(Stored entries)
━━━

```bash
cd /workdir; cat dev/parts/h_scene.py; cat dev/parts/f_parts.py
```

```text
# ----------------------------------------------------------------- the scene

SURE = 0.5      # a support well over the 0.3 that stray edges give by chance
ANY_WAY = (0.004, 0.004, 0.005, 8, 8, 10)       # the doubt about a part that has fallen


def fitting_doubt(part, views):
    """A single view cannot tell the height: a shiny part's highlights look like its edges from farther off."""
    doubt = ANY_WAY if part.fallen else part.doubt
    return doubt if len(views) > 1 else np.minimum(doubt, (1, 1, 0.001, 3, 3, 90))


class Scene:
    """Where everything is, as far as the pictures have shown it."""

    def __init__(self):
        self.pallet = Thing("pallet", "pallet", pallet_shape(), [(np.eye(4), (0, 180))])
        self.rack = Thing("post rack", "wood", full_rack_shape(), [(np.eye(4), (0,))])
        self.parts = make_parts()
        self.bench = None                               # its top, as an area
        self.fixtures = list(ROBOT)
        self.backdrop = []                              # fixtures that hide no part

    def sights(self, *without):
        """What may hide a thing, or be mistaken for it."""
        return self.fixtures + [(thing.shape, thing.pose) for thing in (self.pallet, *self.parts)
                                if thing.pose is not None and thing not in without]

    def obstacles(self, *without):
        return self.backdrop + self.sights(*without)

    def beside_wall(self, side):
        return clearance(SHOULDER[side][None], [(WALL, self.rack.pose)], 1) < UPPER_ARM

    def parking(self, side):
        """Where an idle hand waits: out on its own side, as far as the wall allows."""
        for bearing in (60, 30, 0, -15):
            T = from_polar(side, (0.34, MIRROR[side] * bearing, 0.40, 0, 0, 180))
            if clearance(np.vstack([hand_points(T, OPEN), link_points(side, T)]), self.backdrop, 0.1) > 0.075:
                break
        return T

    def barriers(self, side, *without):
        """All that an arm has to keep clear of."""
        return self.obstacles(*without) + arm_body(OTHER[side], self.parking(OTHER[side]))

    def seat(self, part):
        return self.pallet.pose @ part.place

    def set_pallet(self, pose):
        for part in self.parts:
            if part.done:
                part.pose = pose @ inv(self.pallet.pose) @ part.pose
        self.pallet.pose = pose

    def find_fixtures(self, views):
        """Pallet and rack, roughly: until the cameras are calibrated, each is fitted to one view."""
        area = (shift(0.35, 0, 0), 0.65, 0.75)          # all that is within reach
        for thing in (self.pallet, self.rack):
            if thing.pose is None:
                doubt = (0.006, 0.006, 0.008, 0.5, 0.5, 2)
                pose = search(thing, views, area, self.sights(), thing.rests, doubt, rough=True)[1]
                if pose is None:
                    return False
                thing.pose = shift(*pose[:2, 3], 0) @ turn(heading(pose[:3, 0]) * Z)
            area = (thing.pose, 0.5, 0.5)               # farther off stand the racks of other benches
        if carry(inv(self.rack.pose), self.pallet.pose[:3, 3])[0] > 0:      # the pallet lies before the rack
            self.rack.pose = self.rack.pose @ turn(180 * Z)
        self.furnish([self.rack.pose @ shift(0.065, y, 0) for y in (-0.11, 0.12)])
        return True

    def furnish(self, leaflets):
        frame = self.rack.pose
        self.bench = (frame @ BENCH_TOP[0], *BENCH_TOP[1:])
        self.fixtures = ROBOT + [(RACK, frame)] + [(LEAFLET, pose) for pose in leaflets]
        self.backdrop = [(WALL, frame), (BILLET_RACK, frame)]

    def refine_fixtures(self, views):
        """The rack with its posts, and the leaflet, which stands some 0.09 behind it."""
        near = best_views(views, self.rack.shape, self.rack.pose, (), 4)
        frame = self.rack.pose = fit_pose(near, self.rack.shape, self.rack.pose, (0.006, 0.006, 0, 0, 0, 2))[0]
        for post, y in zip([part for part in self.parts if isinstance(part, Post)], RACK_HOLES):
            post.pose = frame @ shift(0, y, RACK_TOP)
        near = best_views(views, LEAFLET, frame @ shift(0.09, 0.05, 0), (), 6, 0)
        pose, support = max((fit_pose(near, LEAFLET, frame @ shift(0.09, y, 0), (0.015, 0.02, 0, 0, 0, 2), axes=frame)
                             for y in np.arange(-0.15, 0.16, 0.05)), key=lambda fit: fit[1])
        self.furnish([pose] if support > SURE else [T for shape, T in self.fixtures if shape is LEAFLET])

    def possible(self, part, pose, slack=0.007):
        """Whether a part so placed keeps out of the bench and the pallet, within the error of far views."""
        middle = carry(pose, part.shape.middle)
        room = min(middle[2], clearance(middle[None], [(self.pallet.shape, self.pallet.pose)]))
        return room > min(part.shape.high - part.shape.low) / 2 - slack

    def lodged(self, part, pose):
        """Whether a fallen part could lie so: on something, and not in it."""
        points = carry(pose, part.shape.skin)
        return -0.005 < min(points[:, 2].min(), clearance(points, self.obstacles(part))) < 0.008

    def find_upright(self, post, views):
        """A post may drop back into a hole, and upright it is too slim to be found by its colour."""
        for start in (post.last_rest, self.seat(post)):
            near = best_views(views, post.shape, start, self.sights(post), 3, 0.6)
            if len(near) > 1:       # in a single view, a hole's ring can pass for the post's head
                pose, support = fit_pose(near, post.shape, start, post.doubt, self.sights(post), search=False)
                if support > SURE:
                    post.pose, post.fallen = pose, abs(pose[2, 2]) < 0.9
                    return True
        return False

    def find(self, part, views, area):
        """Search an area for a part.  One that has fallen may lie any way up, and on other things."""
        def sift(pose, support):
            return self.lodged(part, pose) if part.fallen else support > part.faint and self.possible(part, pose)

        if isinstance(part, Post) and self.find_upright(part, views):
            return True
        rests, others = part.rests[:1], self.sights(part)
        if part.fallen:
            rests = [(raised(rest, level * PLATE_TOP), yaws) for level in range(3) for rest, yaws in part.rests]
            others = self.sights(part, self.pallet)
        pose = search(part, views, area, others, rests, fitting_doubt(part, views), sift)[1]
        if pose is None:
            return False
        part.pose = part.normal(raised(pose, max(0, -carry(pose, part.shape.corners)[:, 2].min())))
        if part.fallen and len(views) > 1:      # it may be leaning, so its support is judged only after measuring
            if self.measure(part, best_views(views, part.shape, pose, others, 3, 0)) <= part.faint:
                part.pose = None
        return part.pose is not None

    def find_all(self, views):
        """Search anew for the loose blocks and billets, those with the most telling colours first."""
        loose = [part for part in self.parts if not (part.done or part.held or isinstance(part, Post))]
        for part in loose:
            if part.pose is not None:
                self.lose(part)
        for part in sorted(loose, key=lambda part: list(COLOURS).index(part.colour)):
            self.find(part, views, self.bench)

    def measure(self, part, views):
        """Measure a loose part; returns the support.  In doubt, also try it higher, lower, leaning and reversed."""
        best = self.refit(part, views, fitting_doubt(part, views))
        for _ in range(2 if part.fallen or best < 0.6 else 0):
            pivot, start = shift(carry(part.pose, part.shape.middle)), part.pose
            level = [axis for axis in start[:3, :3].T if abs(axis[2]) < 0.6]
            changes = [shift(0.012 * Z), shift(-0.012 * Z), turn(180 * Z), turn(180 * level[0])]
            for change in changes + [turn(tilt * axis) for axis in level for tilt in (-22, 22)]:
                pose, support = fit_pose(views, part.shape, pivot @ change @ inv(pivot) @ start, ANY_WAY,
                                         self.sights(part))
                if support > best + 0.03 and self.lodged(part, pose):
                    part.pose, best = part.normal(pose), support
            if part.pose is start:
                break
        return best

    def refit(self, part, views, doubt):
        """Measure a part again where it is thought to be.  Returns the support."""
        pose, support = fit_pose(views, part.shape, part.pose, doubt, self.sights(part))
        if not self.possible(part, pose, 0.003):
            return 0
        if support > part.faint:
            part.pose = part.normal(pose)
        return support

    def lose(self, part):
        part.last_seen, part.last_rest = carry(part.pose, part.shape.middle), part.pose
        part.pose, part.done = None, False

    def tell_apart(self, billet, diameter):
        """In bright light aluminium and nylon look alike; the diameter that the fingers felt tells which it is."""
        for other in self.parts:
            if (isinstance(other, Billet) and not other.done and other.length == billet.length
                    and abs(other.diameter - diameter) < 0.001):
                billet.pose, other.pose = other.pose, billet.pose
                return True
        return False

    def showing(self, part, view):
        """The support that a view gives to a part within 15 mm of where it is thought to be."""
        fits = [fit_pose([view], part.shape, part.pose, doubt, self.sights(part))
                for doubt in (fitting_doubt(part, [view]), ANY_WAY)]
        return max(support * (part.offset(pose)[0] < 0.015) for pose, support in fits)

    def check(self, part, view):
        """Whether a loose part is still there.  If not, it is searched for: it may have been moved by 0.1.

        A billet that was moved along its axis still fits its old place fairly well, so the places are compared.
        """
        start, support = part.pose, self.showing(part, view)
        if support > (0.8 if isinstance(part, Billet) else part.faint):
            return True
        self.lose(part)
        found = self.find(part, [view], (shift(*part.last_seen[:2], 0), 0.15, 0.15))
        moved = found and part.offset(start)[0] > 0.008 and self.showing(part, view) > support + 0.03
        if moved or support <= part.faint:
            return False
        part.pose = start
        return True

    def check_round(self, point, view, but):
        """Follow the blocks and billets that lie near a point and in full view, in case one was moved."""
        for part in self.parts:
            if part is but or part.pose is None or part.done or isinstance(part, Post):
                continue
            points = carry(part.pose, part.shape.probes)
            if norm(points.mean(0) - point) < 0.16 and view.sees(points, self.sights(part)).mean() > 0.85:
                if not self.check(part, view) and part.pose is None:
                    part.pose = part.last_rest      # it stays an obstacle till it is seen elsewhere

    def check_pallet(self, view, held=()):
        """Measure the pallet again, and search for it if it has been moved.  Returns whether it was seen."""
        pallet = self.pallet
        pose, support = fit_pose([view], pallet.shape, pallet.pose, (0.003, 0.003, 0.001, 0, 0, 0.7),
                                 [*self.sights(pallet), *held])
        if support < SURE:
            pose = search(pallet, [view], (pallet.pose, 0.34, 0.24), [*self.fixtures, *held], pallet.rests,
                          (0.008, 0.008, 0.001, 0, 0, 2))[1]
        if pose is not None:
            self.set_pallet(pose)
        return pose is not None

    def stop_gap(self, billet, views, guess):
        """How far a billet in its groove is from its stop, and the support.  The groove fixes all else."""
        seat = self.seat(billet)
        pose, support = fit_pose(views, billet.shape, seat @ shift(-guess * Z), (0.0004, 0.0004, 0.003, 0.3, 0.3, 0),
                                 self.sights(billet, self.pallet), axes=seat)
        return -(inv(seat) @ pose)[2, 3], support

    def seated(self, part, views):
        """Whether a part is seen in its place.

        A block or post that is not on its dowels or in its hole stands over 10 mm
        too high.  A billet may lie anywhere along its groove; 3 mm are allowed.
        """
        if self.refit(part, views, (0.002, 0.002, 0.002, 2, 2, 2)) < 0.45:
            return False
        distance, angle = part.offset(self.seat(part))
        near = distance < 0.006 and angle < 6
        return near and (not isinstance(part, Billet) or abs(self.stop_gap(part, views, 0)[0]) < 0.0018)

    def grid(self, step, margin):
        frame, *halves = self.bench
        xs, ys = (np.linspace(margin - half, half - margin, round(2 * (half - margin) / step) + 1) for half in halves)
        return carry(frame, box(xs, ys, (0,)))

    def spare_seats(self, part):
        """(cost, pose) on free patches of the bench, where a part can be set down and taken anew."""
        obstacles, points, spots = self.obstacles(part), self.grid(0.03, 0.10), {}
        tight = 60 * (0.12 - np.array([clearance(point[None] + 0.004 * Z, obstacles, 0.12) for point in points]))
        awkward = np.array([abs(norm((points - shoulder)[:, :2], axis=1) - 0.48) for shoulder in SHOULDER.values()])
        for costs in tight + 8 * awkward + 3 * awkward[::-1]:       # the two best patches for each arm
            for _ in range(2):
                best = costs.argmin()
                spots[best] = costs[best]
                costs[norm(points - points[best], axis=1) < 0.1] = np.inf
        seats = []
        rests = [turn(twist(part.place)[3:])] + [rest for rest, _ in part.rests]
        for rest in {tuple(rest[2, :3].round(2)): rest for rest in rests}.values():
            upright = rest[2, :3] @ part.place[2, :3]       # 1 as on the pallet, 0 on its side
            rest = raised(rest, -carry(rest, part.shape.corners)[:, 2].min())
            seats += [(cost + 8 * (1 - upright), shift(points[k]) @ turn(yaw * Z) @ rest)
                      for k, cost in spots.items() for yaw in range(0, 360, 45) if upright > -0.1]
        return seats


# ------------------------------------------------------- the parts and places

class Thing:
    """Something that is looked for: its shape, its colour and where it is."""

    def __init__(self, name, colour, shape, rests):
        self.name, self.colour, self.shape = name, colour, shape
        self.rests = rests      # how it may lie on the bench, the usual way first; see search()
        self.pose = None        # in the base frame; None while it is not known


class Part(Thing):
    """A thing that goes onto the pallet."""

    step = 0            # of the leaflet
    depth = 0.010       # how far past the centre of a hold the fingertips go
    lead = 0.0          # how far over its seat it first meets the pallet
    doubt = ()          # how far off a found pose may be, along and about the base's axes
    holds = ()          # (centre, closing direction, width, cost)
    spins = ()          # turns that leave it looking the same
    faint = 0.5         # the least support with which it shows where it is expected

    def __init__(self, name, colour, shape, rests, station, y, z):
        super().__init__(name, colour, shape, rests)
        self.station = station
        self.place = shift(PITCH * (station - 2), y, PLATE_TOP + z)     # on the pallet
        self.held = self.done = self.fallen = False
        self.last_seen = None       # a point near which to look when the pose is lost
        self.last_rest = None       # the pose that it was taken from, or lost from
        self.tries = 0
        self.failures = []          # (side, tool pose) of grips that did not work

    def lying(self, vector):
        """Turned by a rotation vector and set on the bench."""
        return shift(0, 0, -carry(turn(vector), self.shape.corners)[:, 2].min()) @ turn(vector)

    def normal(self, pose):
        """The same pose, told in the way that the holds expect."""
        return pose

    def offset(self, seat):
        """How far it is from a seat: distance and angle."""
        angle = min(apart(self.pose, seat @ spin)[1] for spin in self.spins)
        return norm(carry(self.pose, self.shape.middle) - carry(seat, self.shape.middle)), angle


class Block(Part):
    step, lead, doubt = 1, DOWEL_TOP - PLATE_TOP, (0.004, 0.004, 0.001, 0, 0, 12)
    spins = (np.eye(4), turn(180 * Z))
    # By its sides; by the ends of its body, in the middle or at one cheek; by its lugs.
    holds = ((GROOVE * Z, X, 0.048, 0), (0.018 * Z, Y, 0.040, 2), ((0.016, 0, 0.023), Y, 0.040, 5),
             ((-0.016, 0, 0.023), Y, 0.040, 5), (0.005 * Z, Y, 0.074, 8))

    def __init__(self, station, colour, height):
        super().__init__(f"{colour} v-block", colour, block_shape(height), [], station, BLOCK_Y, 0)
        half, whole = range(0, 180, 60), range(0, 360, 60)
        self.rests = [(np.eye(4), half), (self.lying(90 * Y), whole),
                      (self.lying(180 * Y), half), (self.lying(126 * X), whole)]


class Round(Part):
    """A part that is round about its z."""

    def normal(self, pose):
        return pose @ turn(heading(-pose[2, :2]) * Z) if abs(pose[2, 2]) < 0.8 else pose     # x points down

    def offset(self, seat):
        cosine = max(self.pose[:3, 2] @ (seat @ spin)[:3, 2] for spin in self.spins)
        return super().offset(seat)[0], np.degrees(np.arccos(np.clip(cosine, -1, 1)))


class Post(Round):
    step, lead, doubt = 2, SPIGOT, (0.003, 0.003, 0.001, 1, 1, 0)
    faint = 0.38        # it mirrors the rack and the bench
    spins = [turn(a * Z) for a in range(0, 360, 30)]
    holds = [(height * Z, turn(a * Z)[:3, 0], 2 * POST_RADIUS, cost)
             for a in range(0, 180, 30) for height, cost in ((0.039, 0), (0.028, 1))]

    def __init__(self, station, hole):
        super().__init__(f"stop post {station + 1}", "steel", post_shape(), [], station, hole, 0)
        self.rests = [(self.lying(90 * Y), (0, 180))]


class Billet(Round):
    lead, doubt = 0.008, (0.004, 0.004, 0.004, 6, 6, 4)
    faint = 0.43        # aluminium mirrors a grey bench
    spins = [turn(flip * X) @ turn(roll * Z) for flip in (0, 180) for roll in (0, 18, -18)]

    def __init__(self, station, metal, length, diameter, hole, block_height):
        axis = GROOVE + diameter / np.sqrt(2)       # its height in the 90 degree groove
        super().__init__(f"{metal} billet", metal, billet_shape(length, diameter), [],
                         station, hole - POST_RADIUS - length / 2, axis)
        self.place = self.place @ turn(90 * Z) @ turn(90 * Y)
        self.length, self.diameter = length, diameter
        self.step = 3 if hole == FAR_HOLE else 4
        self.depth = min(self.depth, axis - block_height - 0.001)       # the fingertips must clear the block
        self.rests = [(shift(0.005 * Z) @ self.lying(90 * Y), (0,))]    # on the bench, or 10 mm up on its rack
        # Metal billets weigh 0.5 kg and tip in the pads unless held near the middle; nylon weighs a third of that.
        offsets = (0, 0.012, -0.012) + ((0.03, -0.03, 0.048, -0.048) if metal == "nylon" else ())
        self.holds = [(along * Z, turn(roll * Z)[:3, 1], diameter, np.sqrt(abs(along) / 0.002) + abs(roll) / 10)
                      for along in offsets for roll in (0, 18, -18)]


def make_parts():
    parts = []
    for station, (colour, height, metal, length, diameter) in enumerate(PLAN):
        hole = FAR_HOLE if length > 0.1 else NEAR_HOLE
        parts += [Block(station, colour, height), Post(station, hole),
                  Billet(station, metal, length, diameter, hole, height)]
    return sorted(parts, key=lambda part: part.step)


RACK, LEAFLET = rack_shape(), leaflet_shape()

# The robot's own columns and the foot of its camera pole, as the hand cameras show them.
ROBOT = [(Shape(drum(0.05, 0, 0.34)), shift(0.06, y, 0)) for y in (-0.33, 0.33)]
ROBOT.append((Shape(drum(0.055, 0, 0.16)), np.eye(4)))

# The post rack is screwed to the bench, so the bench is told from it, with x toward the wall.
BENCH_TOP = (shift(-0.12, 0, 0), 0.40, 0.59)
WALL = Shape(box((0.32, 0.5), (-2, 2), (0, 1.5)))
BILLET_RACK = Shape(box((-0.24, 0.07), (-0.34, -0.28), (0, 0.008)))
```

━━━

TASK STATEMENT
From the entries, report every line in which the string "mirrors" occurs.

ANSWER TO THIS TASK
    faint = 0.38        # it mirrors the rack and the bench
    faint = 0.43        # aluminium mirrors a grey bench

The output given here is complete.